La differenza tra colesterolo buono e cattivo
Il colesterolo è una sostanza lipidica presente nel nostro corpo, in parte perché prodotta dal fegato e in parte perché ingerita con determinati alimenti e si distingue in Ldl, a bassa densità di lipoproteine (il colesterolo cattivo) e in Hdl, ad alta densità di lipoproteine (il colesterolo buono).

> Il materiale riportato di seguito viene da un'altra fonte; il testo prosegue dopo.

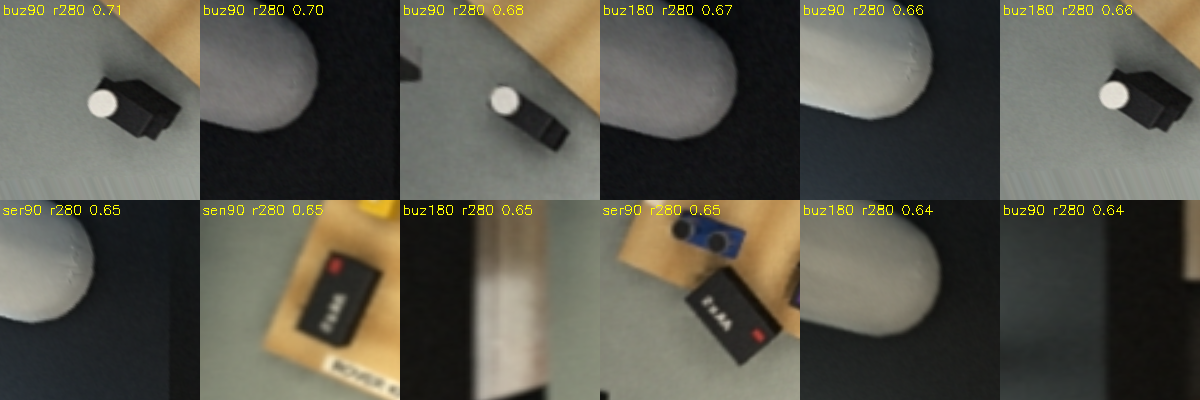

L’Ldl ha una consistenza più “appiccicosa” e tende ad attaccarsi alle pareti delle arterie, restringendole. Questo provoca un aumento della pressione arteriosa e rischi di trombosi per la maggiore tendenza del sangue a coagulare. L’Hdl ha la funzione di catturare l’Ldl e riportarlo verso il fegato per il suo naturale smaltimento nella bile. Per questo motivo si ritiene che elevati valori di Hdl possano essere garanzia di minori rischi cardiovascolari.
Il recettore mancante
Uno dei meccanismi attraverso cui le Hdl proteggono dalla malattia coronarica consiste nella loro capacità di prelevare l’Ldl dalle placche aterosclerotiche e di riportarlo al fegato, che lo eliminerà poi nella bile, in un processo chiamato Trasporto inverso del colesterolo (Rct). Il fegato, per essere in grado di ricevere il colesterolo dalle Hdl, utilizza un recettore chiamato “Sr-Bi”. Scarb1 è il gene che lo codifica, ma se non si ha quel recettore si è più sensibili a sviluppare aterosclerosi, nonostante livelli molto alti di colesterolo Hdl.
Una mutazione genetica
Per cercare di capire cosa accade, il gruppo della Penn University diretto dal professore Dan Rader ha osservato un campione di 328 soggetti con valori molto elevati di colesterolo Hdl. I ricercatori hanno sequenziato il Dna identificando la mutazione P376L in Scarb1 e scoperto che essa distrugge la funzione di Scarb1. Inoltre, hanno appurato che nei soggetti privi del recettore il colesterolo Hdl si accumula nel plasma, senza essere eliminato nella bile e interrompendo di fatto l’Rct, e che i soggetti con la variante genetica hanno un valore Hdl più alto e un più alto rischio di malattia coronarica. Quindi, la protezione dai rischi cardiovascolari non sarebbe dovuta alla quantità di Hdl, ma al suo funzionamento.